Too many faces to please,
I can’t see a place for me.
I come home to write it all (For me)
I Can Hardly Speak
Ascolto questo disco in macchina e non vedo l’ora di tornare a casa a scriverne, come in questa canzone.
Scopro che quando Giuseppe Palmisano aveva diciannove anni e voleva fare l’attore ha scritto questo: “La verità è che se hai gli occhi pieni di lacrime vedi il doppio delle stelle in cielo”. “Everything Else Has Gone Wrong” è il quinto album dei Bombay Bicycle Club e più o meno fa lo stesso effetto: è un disco frustrante, triste, spigoloso, che riempie gli occhi di acqua salata ma allo stesso tempo è luminoso, liberatorio, di una quantità infinita di stelle sdoppiate, super pop, ricoperto di glitter. Una notte d’estate con gli occhi lucidi. E’ un album che sta perfettamente in equilibrio tra tutti i sentimenti, dondolando a volte verso il dolore più intimo e altre verso la gioia della consapevolezza, ma senza cadere mai ne da una ne dall’altra parte.
Tra il loro quarto album “So Long, See You Tomorrow” (uno dei dischi più belli che io abbia mai ascoltato) e quest’ultimo sono passati sei anni, un tempo infinito in cui Jack Steadman e il bassista Ed Nash hanno portato avanti i loro progetti solisti, uno con Mr Jukes (“God First” altro disco da ascoltare assolutamente) e l’altro sotto il nome di Toothless. Tornare indietro –in musica come in amore – vuol dire fare dei compromessi, sapere di dover accettare i rischi e una possibile sconfitta. Tornare indietro significa rimettersi i vestiti di un tempo anche se non siamo più gli stessi, anche se le mode sono cambiate, anche se abbiamo preso quindici chili e abbiamo perso tredicimila capelli. Alla fine è andato tutto bene, la nostalgia e le melodie dolci ci hanno fatto vibrare il cuore e le labbra anche questa volta.
I Worry Bout You parla della paura che si prova quando non sta bene la persona che si ama, ma anche della consapevolezza che l’amore romantico non basta e non risolve la lotta interiore con la salute mentale (“I know it never shows / but worry bout you”). I testi dell’album sono più intimi ed onesti e racchiudono un mondo anche un po’ deprimente, condito sempre con le melodie sbarazzine che ci hanno fatto muovere la testa per anni. Quello che ne riceviamo è una sorta di guarigione, di conforto, di terapia.
Do You Feel Loved invece parla dell’affermazione di sé stessi sui social, del desiderio di sentirsi accettati ma soprattutto “piaciuti” (“Soft blue light on the bed / watch ‘til your eyes turned red … Do you feel loved?”).
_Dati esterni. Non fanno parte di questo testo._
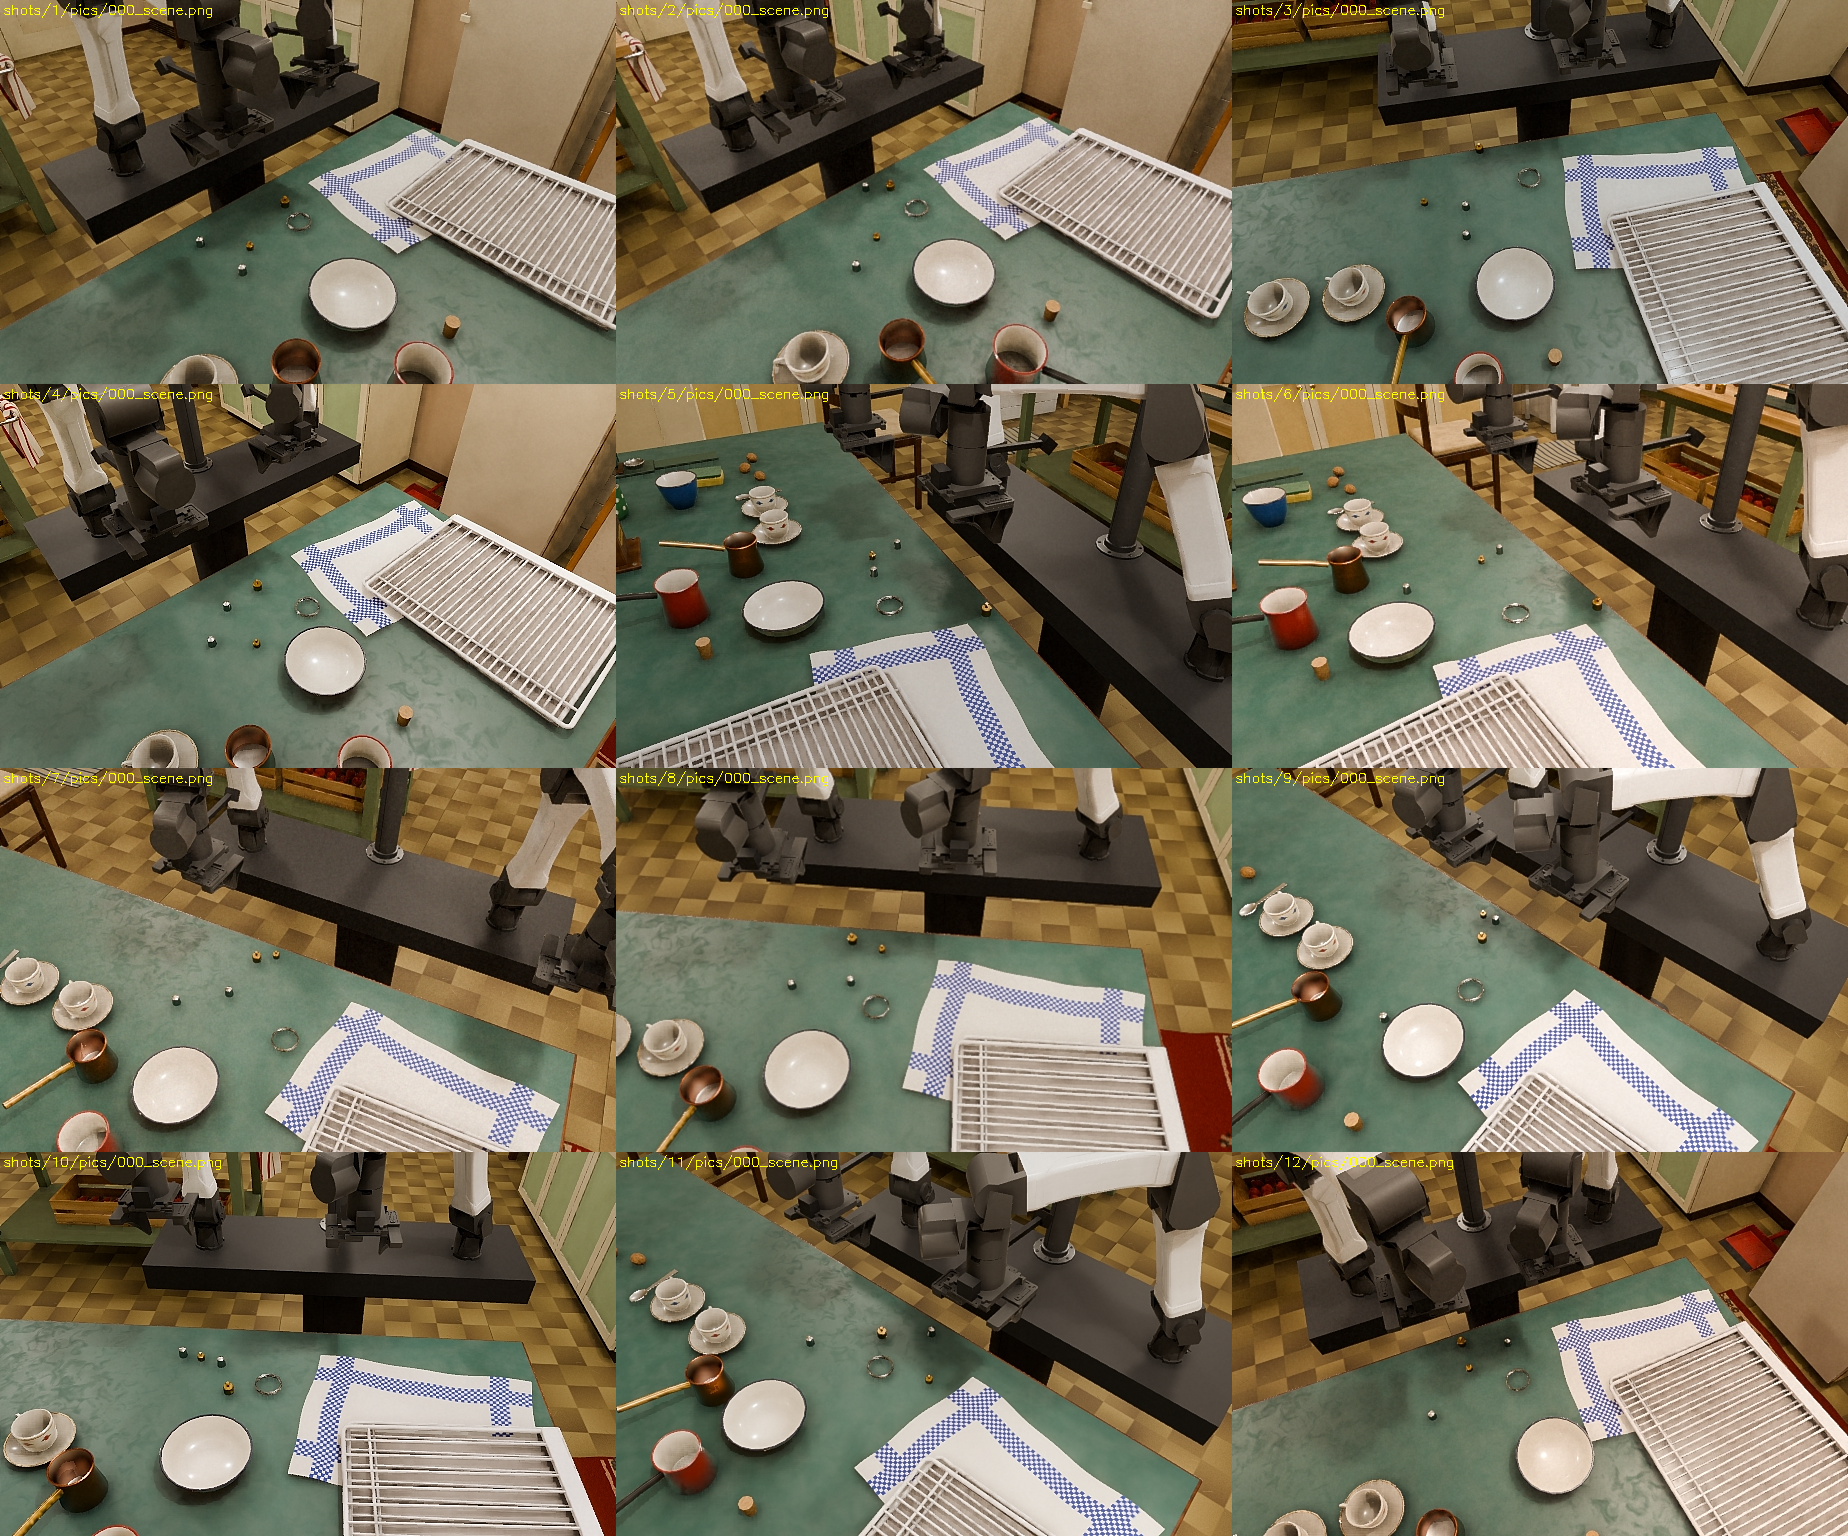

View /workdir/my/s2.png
È in questi momenti che capiamo perché sono tornati, e quanto bene riescono a fare in soli 41 minuti.
Good Day è il brano in cui la band inglese ci dà maggior dimostrazione del suo superpotere: la capacità di spezzarci il cuore e curarlo nel tempo in cui si passa dalla strofa al ritornello. (“I would quit my job / If I had a job / If I had a job, then I would have everything I want —-> (Do-do-do) I just wanna have a good day”)
Ascoltare questo disco è come sedersi in accappatoio immersi nel vapore subito dopo la doccia e ripensare a tutti gli errori commessi negli ultimi vent’anni.
Una riconciliazione, un esame di coscienza, un sospiro. Everything else has gone wrong.